Sem muito tempo para escrever, rabiscarei algumas considerações sobre a "Engenharia de Software" no ano da graça de 2007 que me deixam profundamente enojado.

Tivemos avanços significativos no modo como fazemos software nos últimos anos, deixamos de lado analogias com a construção civil e focamos nas características mutáveis do software para tentar entendê-lo. Tudo vai bem a não ser o temor que tenho de que os abutres do charlatanismo virão agora atrás da carne fresca, não deixarão sequer o animal morrer para estraçalhá-lo.

Hoje mesmo comentei nesse post do Rafael Carneiro sobre o problema estar nas pessoas por não entenderem a metodologia do que propriamente na metodologia. Comentei que daqui a pouco essas empresas todas correrão atrás dos métodos ágeis para enfeitarem seus portfolios e não serão nada ágeis, assim como não sabem aplicar o RUP. O problema não está na metodologia, eu me enganei quando pensei que o RUP que era errado, as pessoas é que não entendem como usar.

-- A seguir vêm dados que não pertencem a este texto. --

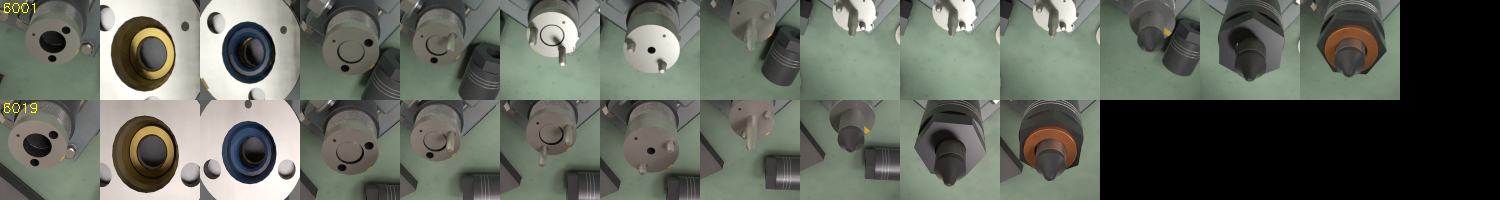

Pois bem, colaram no meu gtalk o link de uma discussão no GUJ sobre uma matéria da revista EXAME com o título "Fábricas de informação". Eu li a discussão sobre trechos da reportagem após o almoço, ou seja, vomitei a parte mais gostosa da feijoada, toda aquela gordurinha dos nossos amigos suínos que não havia sido digerida ainda. Não que o problema seja da revista ou do autor da matéria, pelo contrário, a matéria não se inclui na categoria de não ser especializada porque as maiores empresas de consultoria (como TCS, EDS, BRQ, IBM, Accenture, Stefanini) colaboraram com a reportagem e concordam 100% como tudo que foi escrito.

Essas empresas daqui a aproximadamente 12 meses estarão contratando profissionais especializados em metodologias ágeis que possuam certificação Scrum e afirmarão que apenas os possuidores de CMMi nível 5 serão capazes de desenvolverem softwares adaptáveis. Um mercado editorial se alargará com obras como "Seja ágil em 24hrs" e "Como se tornar um ScrumMaster". O ciclo recomeça, e tome palestras organizadas pela VOCE S/A para explicar aos acionistas o que os CIOs querem fazer com aquele aumento de 2% no orçamento trimestral, isso tudo aliado a buzzwords lindas e emotivas que fazem a gente se orgulhar de ter um diploma de Bacharel em Ciência da Computação na sala da avó materna.

Como hoje meditei, fiz Yoga, acendi um incenso e tomei um chazinho, não vou me alongar nesse assunto.

Fiquem com um pouco de sabedoria chinesa que escreveram na revista, daquelas de 1,99:

"A produção é organizada como numa linha de montagem. É comum que estes profissionais nem saibam exatamente para que serve o software que estão criando."

Já que gostam tanto de analogia, imagina agora um padeiro recebendo parte da receita e tentanto imaginar o que está "programando", será que é assim que funciona uma padaria? Essas empresas nem para budega servem, mas tem CMMi5.